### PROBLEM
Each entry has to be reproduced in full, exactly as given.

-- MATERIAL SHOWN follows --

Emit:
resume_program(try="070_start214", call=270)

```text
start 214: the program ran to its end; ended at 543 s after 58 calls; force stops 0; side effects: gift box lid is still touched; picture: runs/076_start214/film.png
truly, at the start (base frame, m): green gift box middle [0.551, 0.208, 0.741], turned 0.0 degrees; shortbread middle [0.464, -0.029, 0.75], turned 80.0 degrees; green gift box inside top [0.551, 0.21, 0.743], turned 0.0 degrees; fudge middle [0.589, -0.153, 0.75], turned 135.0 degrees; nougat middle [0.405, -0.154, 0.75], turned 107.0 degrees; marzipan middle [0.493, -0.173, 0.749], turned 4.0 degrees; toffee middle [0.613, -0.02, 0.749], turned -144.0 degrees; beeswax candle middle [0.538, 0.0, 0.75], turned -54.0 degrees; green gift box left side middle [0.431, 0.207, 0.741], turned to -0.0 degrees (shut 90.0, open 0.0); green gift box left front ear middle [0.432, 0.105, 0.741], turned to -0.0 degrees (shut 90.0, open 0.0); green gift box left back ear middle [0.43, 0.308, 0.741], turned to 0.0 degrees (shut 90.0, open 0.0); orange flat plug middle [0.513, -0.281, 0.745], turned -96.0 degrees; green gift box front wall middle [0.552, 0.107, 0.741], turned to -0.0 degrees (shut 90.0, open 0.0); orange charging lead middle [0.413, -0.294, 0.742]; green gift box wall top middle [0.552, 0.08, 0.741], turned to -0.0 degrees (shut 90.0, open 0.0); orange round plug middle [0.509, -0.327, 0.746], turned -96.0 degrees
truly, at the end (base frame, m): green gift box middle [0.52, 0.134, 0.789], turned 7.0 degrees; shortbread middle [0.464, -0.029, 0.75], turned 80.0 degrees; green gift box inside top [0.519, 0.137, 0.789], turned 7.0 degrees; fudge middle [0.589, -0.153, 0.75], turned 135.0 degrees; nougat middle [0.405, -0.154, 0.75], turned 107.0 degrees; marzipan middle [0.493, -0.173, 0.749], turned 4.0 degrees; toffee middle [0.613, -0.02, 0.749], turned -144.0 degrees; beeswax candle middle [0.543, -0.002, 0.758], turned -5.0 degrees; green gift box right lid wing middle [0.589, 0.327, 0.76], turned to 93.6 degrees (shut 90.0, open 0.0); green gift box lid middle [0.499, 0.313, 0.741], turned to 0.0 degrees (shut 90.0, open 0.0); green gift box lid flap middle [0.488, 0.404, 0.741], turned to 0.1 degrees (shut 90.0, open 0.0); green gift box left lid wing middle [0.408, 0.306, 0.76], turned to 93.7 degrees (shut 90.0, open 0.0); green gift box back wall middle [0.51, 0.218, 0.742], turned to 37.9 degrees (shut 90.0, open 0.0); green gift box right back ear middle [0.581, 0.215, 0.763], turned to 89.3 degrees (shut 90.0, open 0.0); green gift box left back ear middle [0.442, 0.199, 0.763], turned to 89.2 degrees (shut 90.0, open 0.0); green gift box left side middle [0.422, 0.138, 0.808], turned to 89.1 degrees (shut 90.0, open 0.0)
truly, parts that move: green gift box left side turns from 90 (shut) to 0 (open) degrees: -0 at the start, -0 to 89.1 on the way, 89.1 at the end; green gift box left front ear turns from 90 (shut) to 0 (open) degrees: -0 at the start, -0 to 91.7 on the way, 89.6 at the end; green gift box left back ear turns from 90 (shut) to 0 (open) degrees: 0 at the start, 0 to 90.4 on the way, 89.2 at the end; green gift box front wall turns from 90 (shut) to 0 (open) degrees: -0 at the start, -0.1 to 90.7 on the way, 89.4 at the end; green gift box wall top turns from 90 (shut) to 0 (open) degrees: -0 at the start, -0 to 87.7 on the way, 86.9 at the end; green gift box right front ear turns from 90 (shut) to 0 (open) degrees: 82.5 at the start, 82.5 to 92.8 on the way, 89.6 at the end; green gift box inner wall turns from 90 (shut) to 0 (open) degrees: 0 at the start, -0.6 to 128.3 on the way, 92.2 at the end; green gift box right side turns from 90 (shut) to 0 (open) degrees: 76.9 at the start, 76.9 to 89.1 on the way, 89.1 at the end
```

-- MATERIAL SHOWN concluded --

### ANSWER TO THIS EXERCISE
Emit:
resume_program(try="070_start214", call=270)

```text
start 214: the program ran to its end; ended at 543 s after 58 calls; force stops 0; side effects: gift box lid is still touched; picture: runs/076_start214/film.png
truly, at the start (base frame, m): green gift box middle [0.551, 0.208, 0.741], turned 0.0 degrees; shortbread middle [0.464, -0.029, 0.75], turned 80.0 degrees; green gift box inside top [0.551, 0.21, 0.743], turned 0.0 degrees; fudge middle [0.589, -0.153, 0.75], turned 135.0 degrees; nougat middle [0.405, -0.154, 0.75], turned 107.0 degrees; marzipan middle [0.493, -0.173, 0.749], turned 4.0 degrees; toffee middle [0.613, -0.02, 0.749], turned -144.0 degrees; beeswax candle middle [0.538, 0.0, 0.75], turned -54.0 degrees; green gift box left side middle [0.431, 0.207, 0.741], turned to -0.0 degrees (shut 90.0, open 0.0); green gift box left front ear middle [0.432, 0.105, 0.741], turned to -0.0 degrees (shut 90.0, open 0.0); green gift box left back ear middle [0.43, 0.308, 0.741], turned to 0.0 degrees (shut 90.0, open 0.0); orange flat plug middle [0.513, -0.281, 0.745], turned -96.0 degrees; green gift box front wall middle [0.552, 0.107, 0.741], turned to -0.0 degrees (shut 90.0, open 0.0); orange charging lead middle [0.413, -0.294, 0.742]; green gift box wall top middle [0.552, 0.08, 0.741], turned to -0.0 degrees (shut 90.0, open 0.0); orange round plug middle [0.509, -0.327, 0.746], turned -96.0 degrees
truly, at the end (base frame, m): green gift box middle [0.52, 0.134, 0.789], turned 7.0 degrees; shortbread middle [0.464, -0.029, 0.75], turned 80.0 degrees; green gift box inside top [0.519, 0.137, 0.789], turned 7.0 degrees; fudge middle [0.589, -0.153, 0.75], turned 135.0 degrees; nougat middle [0.405, -0.154, 0.75], turned 107.0 degrees; marzipan middle [0.493, -0.173, 0.749], turned 4.0 degrees; toffee middle [0.613, -0.02, 0.749], turned -144.0 degrees; beeswax candle middle [0.543, -0.002, 0.758], turned -5.0 degrees; green gift box right lid wing middle [0.589, 0.327, 0.76], turned to 93.6 degrees (shut 90.0, open 0.0); green gift box lid middle [0.499, 0.313, 0.741], turned to 0.0 degrees (shut 90.0, open 0.0); green gift box lid flap middle [0.488, 0.404, 0.741], turned to 0.1 degrees (shut 90.0, open 0.0); green gift box left lid wing middle [0.408, 0.306, 0.76], turned to 93.7 degrees (shut 90.0, open 0.0); green gift box back wall middle [0.51, 0.218, 0.742], turned to 37.9 degrees (shut 90.0, open 0.0); green gift box right back ear middle [0.581, 0.215, 0.763], turned to 89.3 degrees (shut 90.0, open 0.0); green gift box left back ear middle [0.442, 0.199, 0.763], turned to 89.2 degrees (shut 90.0, open 0.0); green gift box left side middle [0.422, 0.138, 0.808], turned to 89.1 degrees (shut 90.0, open 0.0)
truly, parts that move: green gift box left side turns from 90 (shut) to 0 (open) degrees: -0 at the start, -0 to 89.1 on the way, 89.1 at the end; green gift box left front ear turns from 90 (shut) to 0 (open) degrees: -0 at the start, -0 to 91.7 on the way, 89.6 at the end; green gift box left back ear turns from 90 (shut) to 0 (open) degrees: 0 at the start, 0 to 90.4 on the way, 89.2 at the end; green gift box front wall turns from 90 (shut) to 0 (open) degrees: -0 at the start, -0.1 to 90.7 on the way, 89.4 at the end; green gift box wall top turns from 90 (shut) to 0 (open) degrees: -0 at the start, -0 to 87.7 on the way, 86.9 at the end; green gift box right front ear turns from 90 (shut) to 0 (open) degrees: 82.5 at the start, 82.5 to 92.8 on the way, 89.6 at the end; green gift box inner wall turns from 90 (shut) to 0 (open) degrees: 0 at the start, -0.6 to 128.3 on the way, 92.2 at the end; green gift box right side turns from 90 (shut) to 0 (open) degrees: 76.9 at the start, 76.9 to 89.1 on the way, 89.1 at the end
```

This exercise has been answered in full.